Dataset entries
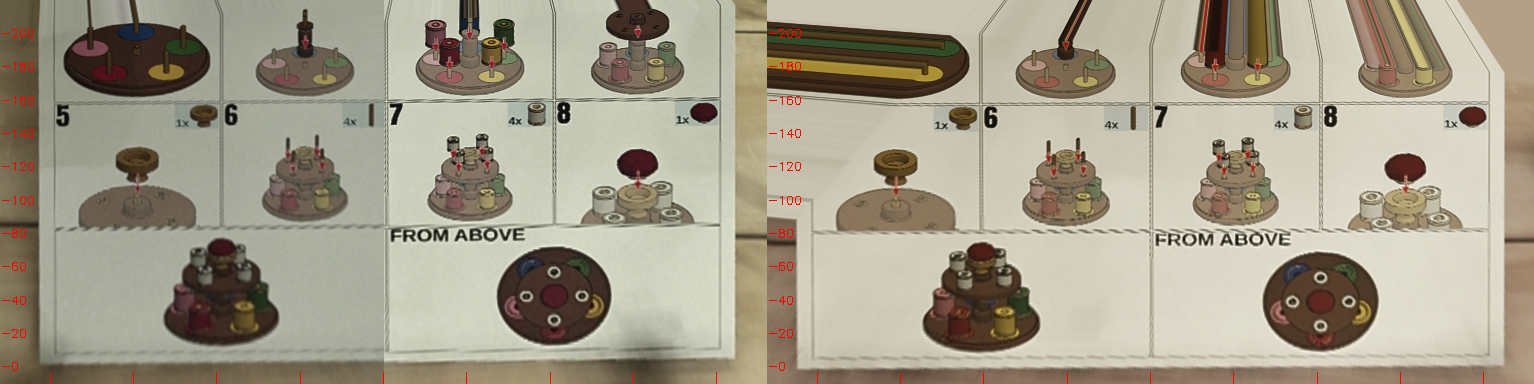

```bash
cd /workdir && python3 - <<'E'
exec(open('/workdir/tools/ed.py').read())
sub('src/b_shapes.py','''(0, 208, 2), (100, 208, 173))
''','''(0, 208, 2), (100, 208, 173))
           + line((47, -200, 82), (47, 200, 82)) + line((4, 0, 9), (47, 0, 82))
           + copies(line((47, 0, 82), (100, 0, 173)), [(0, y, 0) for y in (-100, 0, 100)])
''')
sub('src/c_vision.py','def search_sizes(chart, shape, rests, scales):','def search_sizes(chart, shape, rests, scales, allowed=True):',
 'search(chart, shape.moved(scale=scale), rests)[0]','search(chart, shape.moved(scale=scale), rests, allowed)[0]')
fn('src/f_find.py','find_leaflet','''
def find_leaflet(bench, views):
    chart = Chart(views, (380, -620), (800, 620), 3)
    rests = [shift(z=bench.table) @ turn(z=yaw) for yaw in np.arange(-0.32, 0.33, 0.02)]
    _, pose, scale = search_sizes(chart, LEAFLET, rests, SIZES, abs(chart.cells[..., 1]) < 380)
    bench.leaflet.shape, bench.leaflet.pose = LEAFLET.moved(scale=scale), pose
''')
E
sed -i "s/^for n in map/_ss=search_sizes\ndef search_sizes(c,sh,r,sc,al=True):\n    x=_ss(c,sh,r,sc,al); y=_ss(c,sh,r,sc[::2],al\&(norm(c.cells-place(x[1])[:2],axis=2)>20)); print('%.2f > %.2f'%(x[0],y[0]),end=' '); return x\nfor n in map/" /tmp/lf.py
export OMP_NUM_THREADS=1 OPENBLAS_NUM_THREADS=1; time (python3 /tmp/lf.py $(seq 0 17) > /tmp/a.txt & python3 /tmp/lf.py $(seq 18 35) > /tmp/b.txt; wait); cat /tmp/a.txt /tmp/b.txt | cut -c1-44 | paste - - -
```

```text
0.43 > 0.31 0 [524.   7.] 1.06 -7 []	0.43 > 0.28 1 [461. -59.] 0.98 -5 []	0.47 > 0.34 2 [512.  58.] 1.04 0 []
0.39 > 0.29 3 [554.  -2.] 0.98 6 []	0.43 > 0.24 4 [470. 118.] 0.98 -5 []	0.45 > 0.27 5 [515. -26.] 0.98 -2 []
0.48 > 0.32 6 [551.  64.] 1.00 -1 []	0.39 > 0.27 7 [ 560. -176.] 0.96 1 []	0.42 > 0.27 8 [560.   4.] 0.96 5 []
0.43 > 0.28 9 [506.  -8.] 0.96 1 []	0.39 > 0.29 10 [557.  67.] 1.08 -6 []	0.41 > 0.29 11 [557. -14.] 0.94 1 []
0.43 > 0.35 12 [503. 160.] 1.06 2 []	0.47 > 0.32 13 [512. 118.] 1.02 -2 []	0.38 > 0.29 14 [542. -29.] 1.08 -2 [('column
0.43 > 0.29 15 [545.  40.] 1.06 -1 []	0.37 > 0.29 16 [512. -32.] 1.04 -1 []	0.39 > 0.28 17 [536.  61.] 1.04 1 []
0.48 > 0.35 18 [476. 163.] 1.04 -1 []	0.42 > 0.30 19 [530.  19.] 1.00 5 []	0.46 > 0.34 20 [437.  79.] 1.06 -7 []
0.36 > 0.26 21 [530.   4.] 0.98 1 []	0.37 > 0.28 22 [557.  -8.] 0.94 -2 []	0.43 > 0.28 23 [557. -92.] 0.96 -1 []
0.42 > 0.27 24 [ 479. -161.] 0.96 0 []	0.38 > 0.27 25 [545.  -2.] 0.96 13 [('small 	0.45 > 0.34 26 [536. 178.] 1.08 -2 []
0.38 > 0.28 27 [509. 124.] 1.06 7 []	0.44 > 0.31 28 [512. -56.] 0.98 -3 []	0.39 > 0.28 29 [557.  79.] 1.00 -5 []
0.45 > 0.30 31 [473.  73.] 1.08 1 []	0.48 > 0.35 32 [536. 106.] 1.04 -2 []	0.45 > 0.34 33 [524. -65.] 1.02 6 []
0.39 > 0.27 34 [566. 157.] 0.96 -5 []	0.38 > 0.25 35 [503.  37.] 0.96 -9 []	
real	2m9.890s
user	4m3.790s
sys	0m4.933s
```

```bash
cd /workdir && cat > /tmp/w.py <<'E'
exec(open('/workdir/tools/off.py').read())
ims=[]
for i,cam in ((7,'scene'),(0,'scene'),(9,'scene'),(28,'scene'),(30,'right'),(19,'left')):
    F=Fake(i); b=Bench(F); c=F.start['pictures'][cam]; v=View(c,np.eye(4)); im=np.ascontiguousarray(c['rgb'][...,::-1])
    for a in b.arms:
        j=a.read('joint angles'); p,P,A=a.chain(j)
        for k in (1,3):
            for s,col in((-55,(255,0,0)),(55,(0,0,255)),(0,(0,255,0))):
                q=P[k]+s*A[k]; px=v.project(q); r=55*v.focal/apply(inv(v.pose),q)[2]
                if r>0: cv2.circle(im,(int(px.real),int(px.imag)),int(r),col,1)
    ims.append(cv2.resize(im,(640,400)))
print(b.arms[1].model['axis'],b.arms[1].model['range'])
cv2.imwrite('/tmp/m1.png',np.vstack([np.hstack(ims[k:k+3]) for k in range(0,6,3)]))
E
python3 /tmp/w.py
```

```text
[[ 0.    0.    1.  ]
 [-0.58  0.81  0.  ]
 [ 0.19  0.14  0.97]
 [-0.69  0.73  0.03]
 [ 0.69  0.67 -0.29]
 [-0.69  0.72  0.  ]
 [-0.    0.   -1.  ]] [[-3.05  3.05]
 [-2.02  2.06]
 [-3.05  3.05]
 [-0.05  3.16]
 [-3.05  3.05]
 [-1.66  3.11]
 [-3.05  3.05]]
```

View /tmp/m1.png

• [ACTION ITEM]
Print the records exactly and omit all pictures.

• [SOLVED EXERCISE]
```bash
cd /workdir && python3 - <<'E'
exec(open('/workdir/tools/ed.py').read())
sub('src/b_shapes.py','''(0, 208, 2), (100, 208, 173))
''','''(0, 208, 2), (100, 208, 173))
           + line((47, -200, 82), (47, 200, 82)) + line((4, 0, 9), (47, 0, 82))
           + copies(line((47, 0, 82), (100, 0, 173)), [(0, y, 0) for y in (-100, 0, 100)])
''')
sub('src/c_vision.py','def search_sizes(chart, shape, rests, scales):','def search_sizes(chart, shape, rests, scales, allowed=True):',
 'search(chart, shape.moved(scale=scale), rests)[0]','search(chart, shape.moved(scale=scale), rests, allowed)[0]')
fn('src/f_find.py','find_leaflet','''
def find_leaflet(bench, views):
    chart = Chart(views, (380, -620), (800, 620), 3)
    rests = [shift(z=bench.table) @ turn(z=yaw) for yaw in np.arange(-0.32, 0.33, 0.02)]
    _, pose, scale = search_sizes(chart, LEAFLET, rests, SIZES, abs(chart.cells[..., 1]) < 380)
    bench.leaflet.shape, bench.leaflet.pose = LEAFLET.moved(scale=scale), pose
''')
E
sed -i "s/^for n in map/_ss=search_sizes\ndef search_sizes(c,sh,r,sc,al=True):\n    x=_ss(c,sh,r,sc,al); y=_ss(c,sh,r,sc[::2],al\&(norm(c.cells-place(x[1])[:2],axis=2)>20)); print('%.2f > %.2f'%(x[0],y[0]),end=' '); return x\nfor n in map/" /tmp/lf.py
export OMP_NUM_THREADS=1 OPENBLAS_NUM_THREADS=1; time (python3 /tmp/lf.py $(seq 0 17) > /tmp/a.txt & python3 /tmp/lf.py $(seq 18 35) > /tmp/b.txt; wait); cat /tmp/a.txt /tmp/b.txt | cut -c1-44 | paste - - -
```

```text
0.43 > 0.31 0 [524.   7.] 1.06 -7 []	0.43 > 0.28 1 [461. -59.] 0.98 -5 []	0.47 > 0.34 2 [512.  58.] 1.04 0 []
0.39 > 0.29 3 [554.  -2.] 0.98 6 []	0.43 > 0.24 4 [470. 118.] 0.98 -5 []	0.45 > 0.27 5 [515. -26.] 0.98 -2 []
0.48 > 0.32 6 [551.  64.] 1.00 -1 []	0.39 > 0.27 7 [ 560. -176.] 0.96 1 []	0.42 > 0.27 8 [560.   4.] 0.96 5 []
0.43 > 0.28 9 [506.  -8.] 0.96 1 []	0.39 > 0.29 10 [557.  67.] 1.08 -6 []	0.41 > 0.29 11 [557. -14.] 0.94 1 []
0.43 > 0.35 12 [503. 160.] 1.06 2 []	0.47 > 0.32 13 [512. 118.] 1.02 -2 []	0.38 > 0.29 14 [542. -29.] 1.08 -2 [('column
0.43 > 0.29 15 [545.  40.] 1.06 -1 []	0.37 > 0.29 16 [512. -32.] 1.04 -1 []	0.39 > 0.28 17 [536.  61.] 1.04 1 []
0.48 > 0.35 18 [476. 163.] 1.04 -1 []	0.42 > 0.30 19 [530.  19.] 1.00 5 []	0.46 > 0.34 20 [437.  79.] 1.06 -7 []
0.36 > 0.26 21 [530.   4.] 0.98 1 []	0.37 > 0.28 22 [557.  -8.] 0.94 -2 []	0.43 > 0.28 23 [557. -92.] 0.96 -1 []
0.42 > 0.27 24 [ 479. -161.] 0.96 0 []	0.38 > 0.27 25 [545.  -2.] 0.96 13 [('small 	0.45 > 0.34 26 [536. 178.] 1.08 -2 []
0.38 > 0.28 27 [509. 124.] 1.06 7 []	0.44 > 0.31 28 [512. -56.] 0.98 -3 []	0.39 > 0.28 29 [557.  79.] 1.00 -5 []
0.45 > 0.30 31 [473.  73.] 1.08 1 []	0.48 > 0.35 32 [536. 106.] 1.04 -2 []	0.45 > 0.34 33 [524. -65.] 1.02 6 []
0.39 > 0.27 34 [566. 157.] 0.96 -5 []	0.38 > 0.25 35 [503.  37.] 0.96 -9 []	
real	2m9.890s
user	4m3.790s
sys	0m4.933s
```

```bash
cd /workdir && cat > /tmp/w.py <<'E'
exec(open('/workdir/tools/off.py').read())
ims=[]
for i,cam in ((7,'scene'),(0,'scene'),(9,'scene'),(28,'scene'),(30,'right'),(19,'left')):
    F=Fake(i); b=Bench(F); c=F.start['pictures'][cam]; v=View(c,np.eye(4)); im=np.ascontiguousarray(c['rgb'][...,::-1])
    for a in b.arms:
        j=a.read('joint angles'); p,P,A=a.chain(j)
        for k in (1,3):
            for s,col in((-55,(255,0,0)),(55,(0,0,255)),(0,(0,255,0))):
                q=P[k]+s*A[k]; px=v.project(q); r=55*v.focal/apply(inv(v.pose),q)[2]
                if r>0: cv2.circle(im,(int(px.real),int(px.imag)),int(r),col,1)
    ims.append(cv2.resize(im,(640,400)))
print(b.arms[1].model['axis'],b.arms[1].model['range'])
cv2.imwrite('/tmp/m1.png',np.vstack([np.hstack(ims[k:k+3]) for k in range(0,6,3)]))
E
python3 /tmp/w.py
```

```text
[[ 0.    0.    1.  ]
 [-0.58  0.81  0.  ]
 [ 0.19  0.14  0.97]
 [-0.69  0.73  0.03]
 [ 0.69  0.67 -0.29]
 [-0.69  0.72  0.  ]
 [-0.    0.   -1.  ]] [[-3.05  3.05]
 [-2.02  2.06]
 [-3.05  3.05]
 [-0.05  3.16]
 [-3.05  3.05]
 [-1.66  3.11]
 [-3.05  3.05]]
```

View /tmp/m1.png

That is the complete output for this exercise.